Implement a HashMap from scratch without using built-in hash-table libraries. The clean way to demonstrate hashing + collision resolution (chaining) in a 20-minute interview block.

By Sam K., Founder, InterviewChamp.AI · Last verified

Problem

Design a HashMap without using any built-in hash table libraries. Implement the MyHashMap class: MyHashMap() initializes the object with an empty map. void put(int key, int value) inserts a (key, value) pair into the HashMap.

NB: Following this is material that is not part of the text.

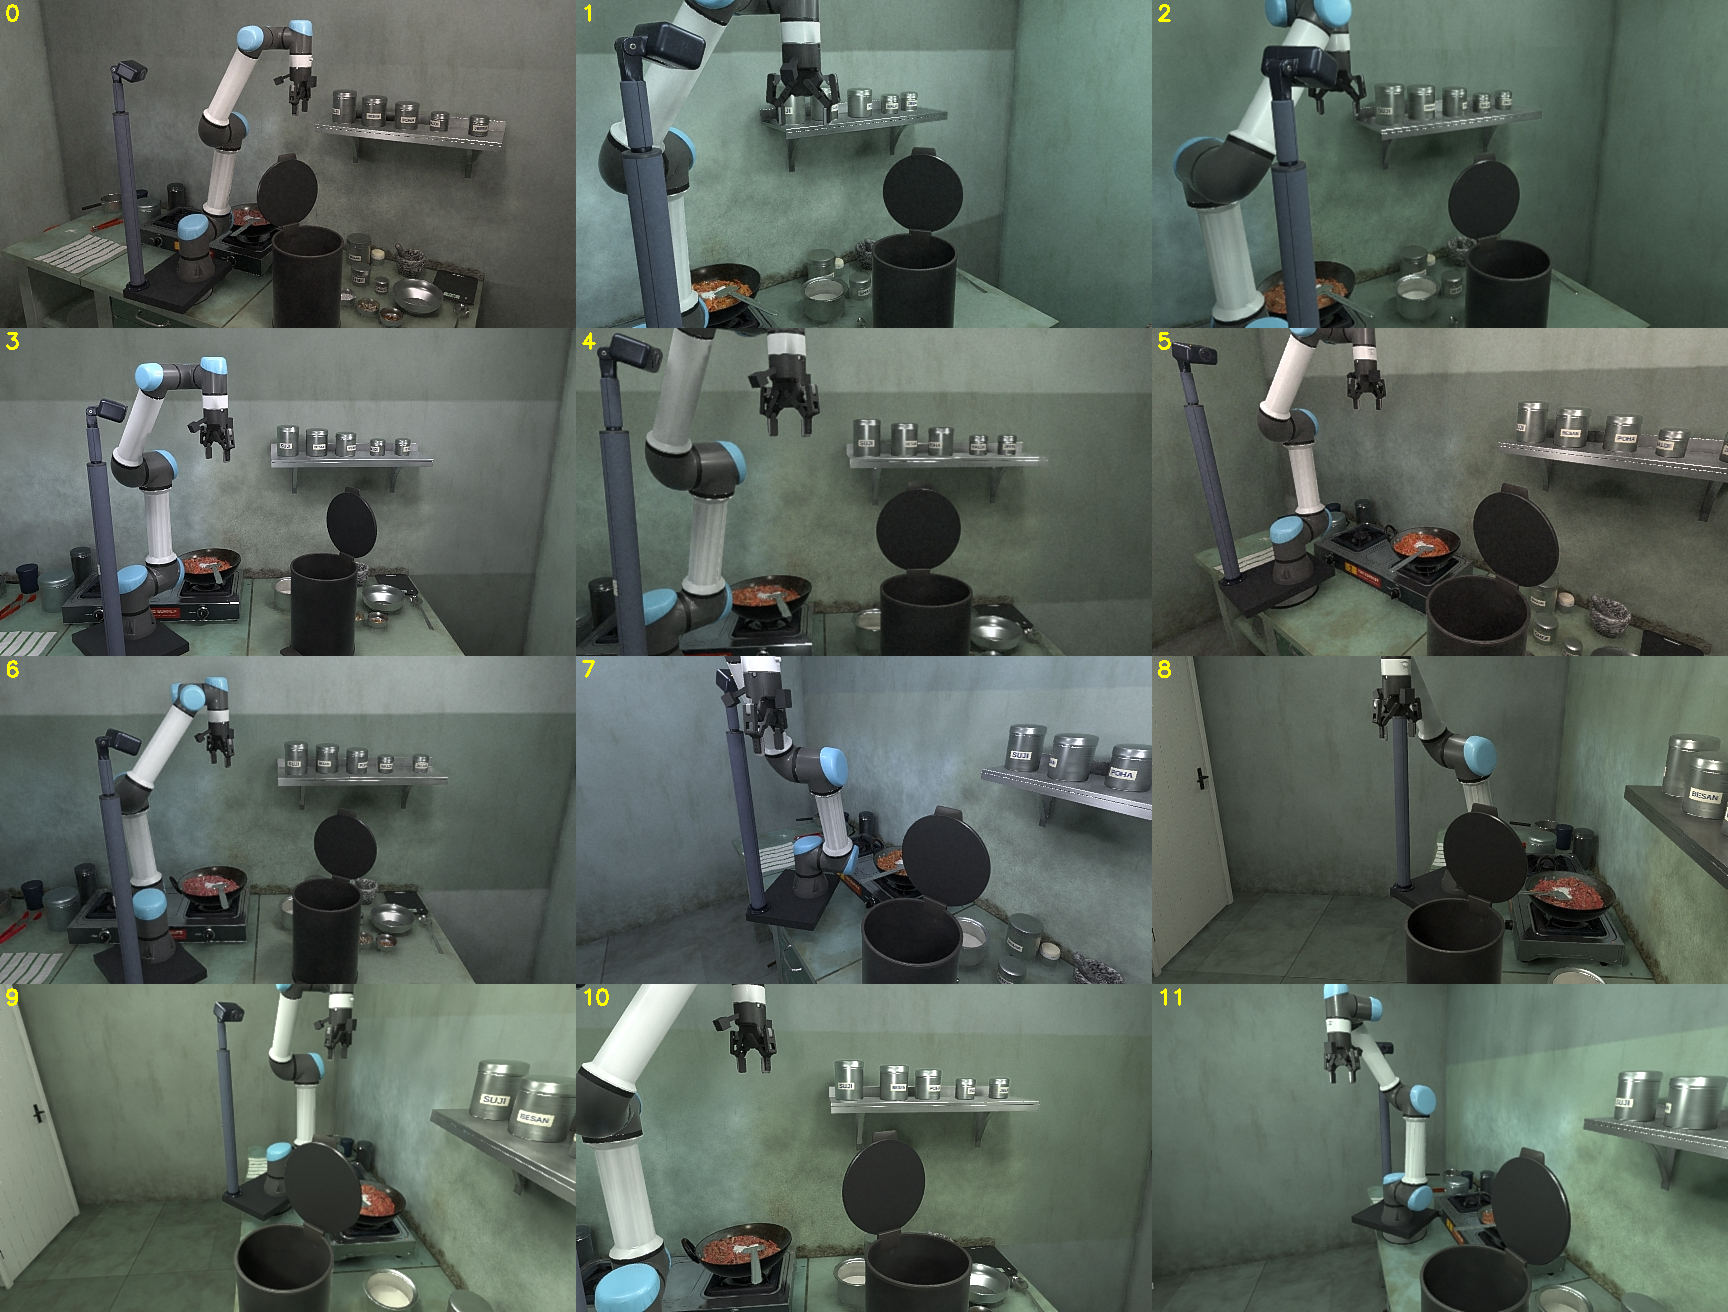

If the key already exists in the map, update the corresponding value. int get(int key) returns the value to which the specified key is mapped, or -1 if this map contains no mapping for the key. void remove(int key) removes the key and its corresponding value if the map contains the mapping for the key.

Constraints

  • 0 <= key, value <= 10^6
  • At most 10^4 calls will be made to put, get, and remove.

Examples

Example 1

Input
['MyHashMap','put','put','get','get','put','get','remove','get']
[[],[1,1],[2,2],[1],[3],[2,1],[2],[2],[2]]
Output
[null, null, null, 1, -1, null, 1, null, -1]

Explanation: MyHashMap myHashMap = new MyHashMap(); myHashMap.put(1, 1); myHashMap.put(2, 2); myHashMap.get(1) returns 1; myHashMap.get(3) returns -1; myHashMap.put(2, 1) (update); myHashMap.get(2) returns 1; myHashMap.remove(2); myHashMap.get(2) returns -1.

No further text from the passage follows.